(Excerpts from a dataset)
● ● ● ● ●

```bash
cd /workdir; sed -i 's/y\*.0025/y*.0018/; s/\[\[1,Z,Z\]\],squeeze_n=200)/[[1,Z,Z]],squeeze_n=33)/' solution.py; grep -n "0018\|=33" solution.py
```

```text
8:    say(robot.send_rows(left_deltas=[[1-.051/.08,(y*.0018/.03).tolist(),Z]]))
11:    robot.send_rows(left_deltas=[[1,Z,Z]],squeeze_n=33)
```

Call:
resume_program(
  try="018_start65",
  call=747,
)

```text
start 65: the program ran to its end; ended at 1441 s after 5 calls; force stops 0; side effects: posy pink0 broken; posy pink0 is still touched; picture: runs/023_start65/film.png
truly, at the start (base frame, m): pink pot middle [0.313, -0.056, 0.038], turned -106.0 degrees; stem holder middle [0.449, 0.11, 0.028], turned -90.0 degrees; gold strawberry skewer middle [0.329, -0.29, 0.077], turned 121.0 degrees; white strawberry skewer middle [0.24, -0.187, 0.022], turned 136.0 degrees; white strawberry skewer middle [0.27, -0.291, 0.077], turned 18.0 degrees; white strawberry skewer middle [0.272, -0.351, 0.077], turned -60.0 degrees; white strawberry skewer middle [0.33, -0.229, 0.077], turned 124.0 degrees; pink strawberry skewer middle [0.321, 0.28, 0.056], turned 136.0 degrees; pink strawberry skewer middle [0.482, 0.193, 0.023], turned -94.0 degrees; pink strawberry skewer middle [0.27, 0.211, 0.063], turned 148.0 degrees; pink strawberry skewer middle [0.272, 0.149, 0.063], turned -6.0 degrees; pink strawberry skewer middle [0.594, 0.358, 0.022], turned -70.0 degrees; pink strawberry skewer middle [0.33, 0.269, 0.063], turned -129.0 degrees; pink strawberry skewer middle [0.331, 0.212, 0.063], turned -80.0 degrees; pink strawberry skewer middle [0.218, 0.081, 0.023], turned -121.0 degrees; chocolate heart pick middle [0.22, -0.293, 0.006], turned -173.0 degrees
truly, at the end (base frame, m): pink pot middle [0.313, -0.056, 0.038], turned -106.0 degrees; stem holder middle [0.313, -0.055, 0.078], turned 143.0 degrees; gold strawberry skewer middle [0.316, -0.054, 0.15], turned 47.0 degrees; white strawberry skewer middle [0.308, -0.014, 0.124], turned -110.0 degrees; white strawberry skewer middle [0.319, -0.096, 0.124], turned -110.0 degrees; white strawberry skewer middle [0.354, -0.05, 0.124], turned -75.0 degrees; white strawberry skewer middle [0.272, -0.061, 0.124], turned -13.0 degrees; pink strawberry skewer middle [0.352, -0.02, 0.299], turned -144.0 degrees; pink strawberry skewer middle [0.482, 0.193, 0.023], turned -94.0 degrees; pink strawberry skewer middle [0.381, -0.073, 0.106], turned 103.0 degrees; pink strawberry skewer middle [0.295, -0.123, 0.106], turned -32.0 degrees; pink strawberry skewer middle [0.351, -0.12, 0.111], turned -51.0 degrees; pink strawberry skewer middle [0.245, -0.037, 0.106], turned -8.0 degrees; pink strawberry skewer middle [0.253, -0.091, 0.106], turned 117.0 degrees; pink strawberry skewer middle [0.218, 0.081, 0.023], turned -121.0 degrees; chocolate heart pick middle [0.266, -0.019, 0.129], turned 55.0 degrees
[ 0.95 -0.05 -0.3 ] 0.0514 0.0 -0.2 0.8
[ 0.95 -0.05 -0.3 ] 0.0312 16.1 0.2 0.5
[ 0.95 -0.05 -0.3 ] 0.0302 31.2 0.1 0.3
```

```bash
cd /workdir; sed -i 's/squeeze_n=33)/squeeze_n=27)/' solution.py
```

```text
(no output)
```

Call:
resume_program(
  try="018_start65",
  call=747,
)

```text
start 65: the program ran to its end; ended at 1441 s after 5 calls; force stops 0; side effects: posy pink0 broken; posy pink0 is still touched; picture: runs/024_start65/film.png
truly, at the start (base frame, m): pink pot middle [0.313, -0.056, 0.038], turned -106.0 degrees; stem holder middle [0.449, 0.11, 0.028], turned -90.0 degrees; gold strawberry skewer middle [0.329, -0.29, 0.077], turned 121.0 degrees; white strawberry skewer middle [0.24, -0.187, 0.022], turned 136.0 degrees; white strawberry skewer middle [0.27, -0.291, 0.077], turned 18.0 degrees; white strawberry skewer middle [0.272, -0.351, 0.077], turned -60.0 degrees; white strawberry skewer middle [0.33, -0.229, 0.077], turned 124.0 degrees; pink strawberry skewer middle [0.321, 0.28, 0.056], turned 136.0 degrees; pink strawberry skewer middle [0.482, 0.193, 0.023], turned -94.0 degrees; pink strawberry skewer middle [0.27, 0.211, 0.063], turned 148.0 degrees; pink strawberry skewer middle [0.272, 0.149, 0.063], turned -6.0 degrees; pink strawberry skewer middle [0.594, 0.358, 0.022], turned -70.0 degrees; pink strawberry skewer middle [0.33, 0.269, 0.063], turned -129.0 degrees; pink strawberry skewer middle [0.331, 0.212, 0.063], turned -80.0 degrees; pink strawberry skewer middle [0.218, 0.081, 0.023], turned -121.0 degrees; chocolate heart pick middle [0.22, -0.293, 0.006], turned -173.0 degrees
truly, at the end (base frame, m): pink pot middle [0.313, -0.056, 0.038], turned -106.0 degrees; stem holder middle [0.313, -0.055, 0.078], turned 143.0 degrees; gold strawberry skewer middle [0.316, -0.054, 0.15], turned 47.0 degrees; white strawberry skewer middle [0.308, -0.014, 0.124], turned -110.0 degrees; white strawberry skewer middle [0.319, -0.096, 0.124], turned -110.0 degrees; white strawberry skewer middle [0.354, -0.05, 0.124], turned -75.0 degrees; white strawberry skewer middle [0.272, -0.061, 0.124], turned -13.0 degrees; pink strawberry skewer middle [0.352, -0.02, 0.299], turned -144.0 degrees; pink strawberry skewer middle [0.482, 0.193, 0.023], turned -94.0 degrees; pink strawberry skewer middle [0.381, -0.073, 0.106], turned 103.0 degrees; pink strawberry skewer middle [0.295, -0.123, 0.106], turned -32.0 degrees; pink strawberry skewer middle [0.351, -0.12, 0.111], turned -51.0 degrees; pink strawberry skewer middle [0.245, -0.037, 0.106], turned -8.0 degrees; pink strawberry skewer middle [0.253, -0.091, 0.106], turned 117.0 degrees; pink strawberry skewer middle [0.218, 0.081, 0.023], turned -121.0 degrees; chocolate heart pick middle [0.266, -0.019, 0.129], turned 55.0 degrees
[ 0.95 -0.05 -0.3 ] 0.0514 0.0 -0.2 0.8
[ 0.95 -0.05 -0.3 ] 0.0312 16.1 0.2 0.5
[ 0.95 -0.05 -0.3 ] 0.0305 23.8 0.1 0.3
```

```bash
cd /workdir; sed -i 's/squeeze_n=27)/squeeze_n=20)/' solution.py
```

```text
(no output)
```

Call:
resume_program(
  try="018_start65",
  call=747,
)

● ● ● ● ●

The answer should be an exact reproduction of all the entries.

```bash
cd /workdir; sed -i 's/y\*.0025/y*.0018/; s/\[\[1,Z,Z\]\],squeeze_n=200)/[[1,Z,Z]],squeeze_n=33)/' solution.py; grep -n "0018\|=33" solution.py
```

```text
8:    say(robot.send_rows(left_deltas=[[1-.051/.08,(y*.0018/.03).tolist(),Z]]))
11:    robot.send_rows(left_deltas=[[1,Z,Z]],squeeze_n=33)
```

Call:
resume_program(
  try="018_start65",
  call=747,
)

```text
start 65: the program ran to its end; ended at 1441 s after 5 calls; force stops 0; side effects: posy pink0 broken; posy pink0 is still touched; picture: runs/023_start65/film.png
truly, at the start (base frame, m): pink pot middle [0.313, -0.056, 0.038], turned -106.0 degrees; stem holder middle [0.449, 0.11, 0.028], turned -90.0 degrees; gold strawberry skewer middle [0.329, -0.29, 0.077], turned 121.0 degrees; white strawberry skewer middle [0.24, -0.187, 0.022], turned 136.0 degrees; white strawberry skewer middle [0.27, -0.291, 0.077], turned 18.0 degrees; white strawberry skewer middle [0.272, -0.351, 0.077], turned -60.0 degrees; white strawberry skewer middle [0.33, -0.229, 0.077], turned 124.0 degrees; pink strawberry skewer middle [0.321, 0.28, 0.056], turned 136.0 degrees; pink strawberry skewer middle [0.482, 0.193, 0.023], turned -94.0 degrees; pink strawberry skewer middle [0.27, 0.211, 0.063], turned 148.0 degrees; pink strawberry skewer middle [0.272, 0.149, 0.063], turned -6.0 degrees; pink strawberry skewer middle [0.594, 0.358, 0.022], turned -70.0 degrees; pink strawberry skewer middle [0.33, 0.269, 0.063], turned -129.0 degrees; pink strawberry skewer middle [0.331, 0.212, 0.063], turned -80.0 degrees; pink strawberry skewer middle [0.218, 0.081, 0.023], turned -121.0 degrees; chocolate heart pick middle [0.22, -0.293, 0.006], turned -173.0 degrees
truly, at the end (base frame, m): pink pot middle [0.313, -0.056, 0.038], turned -106.0 degrees; stem holder middle [0.313, -0.055, 0.078], turned 143.0 degrees; gold strawberry skewer middle [0.316, -0.054, 0.15], turned 47.0 degrees; white strawberry skewer middle [0.308, -0.014, 0.124], turned -110.0 degrees; white strawberry skewer middle [0.319, -0.096, 0.124], turned -110.0 degrees; white strawberry skewer middle [0.354, -0.05, 0.124], turned -75.0 degrees; white strawberry skewer middle [0.272, -0.061, 0.124], turned -13.0 degrees; pink strawberry skewer middle [0.352, -0.02, 0.299], turned -144.0 degrees; pink strawberry skewer middle [0.482, 0.193, 0.023], turned -94.0 degrees; pink strawberry skewer middle [0.381, -0.073, 0.106], turned 103.0 degrees; pink strawberry skewer middle [0.295, -0.123, 0.106], turned -32.0 degrees; pink strawberry skewer middle [0.351, -0.12, 0.111], turned -51.0 degrees; pink strawberry skewer middle [0.245, -0.037, 0.106], turned -8.0 degrees; pink strawberry skewer middle [0.253, -0.091, 0.106], turned 117.0 degrees; pink strawberry skewer middle [0.218, 0.081, 0.023], turned -121.0 degrees; chocolate heart pick middle [0.266, -0.019, 0.129], turned 55.0 degrees
[ 0.95 -0.05 -0.3 ] 0.0514 0.0 -0.2 0.8
[ 0.95 -0.05 -0.3 ] 0.0312 16.1 0.2 0.5
[ 0.95 -0.05 -0.3 ] 0.0302 31.2 0.1 0.3
```

```bash
cd /workdir; sed -i 's/squeeze_n=33)/squeeze_n=27)/' solution.py
```

```text
(no output)
```

Call:
resume_program(
  try="018_start65",
  call=747,
)

```text
start 65: the program ran to its end; ended at 1441 s after 5 calls; force stops 0; side effects: posy pink0 broken; posy pink0 is still touched; picture: runs/024_start65/film.png
truly, at the start (base frame, m): pink pot middle [0.313, -0.056, 0.038], turned -106.0 degrees; stem holder middle [0.449, 0.11, 0.028], turned -90.0 degrees; gold strawberry skewer middle [0.329, -0.29, 0.077], turned 121.0 degrees; white strawberry skewer middle [0.24, -0.187, 0.022], turned 136.0 degrees; white strawberry skewer middle [0.27, -0.291, 0.077], turned 18.0 degrees; white strawberry skewer middle [0.272, -0.351, 0.077], turned -60.0 degrees; white strawberry skewer middle [0.33, -0.229, 0.077], turned 124.0 degrees; pink strawberry skewer middle [0.321, 0.28, 0.056], turned 136.0 degrees; pink strawberry skewer middle [0.482, 0.193, 0.023], turned -94.0 degrees; pink strawberry skewer middle [0.27, 0.211, 0.063], turned 148.0 degrees; pink strawberry skewer middle [0.272, 0.149, 0.063], turned -6.0 degrees; pink strawberry skewer middle [0.594, 0.358, 0.022], turned -70.0 degrees; pink strawberry skewer middle [0.33, 0.269, 0.063], turned -129.0 degrees; pink strawberry skewer middle [0.331, 0.212, 0.063], turned -80.0 degrees; pink strawberry skewer middle [0.218, 0.081, 0.023], turned -121.0 degrees; chocolate heart pick middle [0.22, -0.293, 0.006], turned -173.0 degrees
truly, at the end (base frame, m): pink pot middle [0.313, -0.056, 0.038], turned -106.0 degrees; stem holder middle [0.313, -0.055, 0.078], turned 143.0 degrees; gold strawberry skewer middle [0.316, -0.054, 0.15], turned 47.0 degrees; white strawberry skewer middle [0.308, -0.014, 0.124], turned -110.0 degrees; white strawberry skewer middle [0.319, -0.096, 0.124], turned -110.0 degrees; white strawberry skewer middle [0.354, -0.05, 0.124], turned -75.0 degrees; white strawberry skewer middle [0.272, -0.061, 0.124], turned -13.0 degrees; pink strawberry skewer middle [0.352, -0.02, 0.299], turned -144.0 degrees; pink strawberry skewer middle [0.482, 0.193, 0.023], turned -94.0 degrees; pink strawberry skewer middle [0.381, -0.073, 0.106], turned 103.0 degrees; pink strawberry skewer middle [0.295, -0.123, 0.106], turned -32.0 degrees; pink strawberry skewer middle [0.351, -0.12, 0.111], turned -51.0 degrees; pink strawberry skewer middle [0.245, -0.037, 0.106], turned -8.0 degrees; pink strawberry skewer middle [0.253, -0.091, 0.106], turned 117.0 degrees; pink strawberry skewer middle [0.218, 0.081, 0.023], turned -121.0 degrees; chocolate heart pick middle [0.266, -0.019, 0.129], turned 55.0 degrees
[ 0.95 -0.05 -0.3 ] 0.0514 0.0 -0.2 0.8
[ 0.95 -0.05 -0.3 ] 0.0312 16.1 0.2 0.5
[ 0.95 -0.05 -0.3 ] 0.0305 23.8 0.1 0.3
```

```bash
cd /workdir; sed -i 's/squeeze_n=27)/squeeze_n=20)/' solution.py
```

```text
(no output)
```

Call:
resume_program(
  try="018_start65",
  call=747,
)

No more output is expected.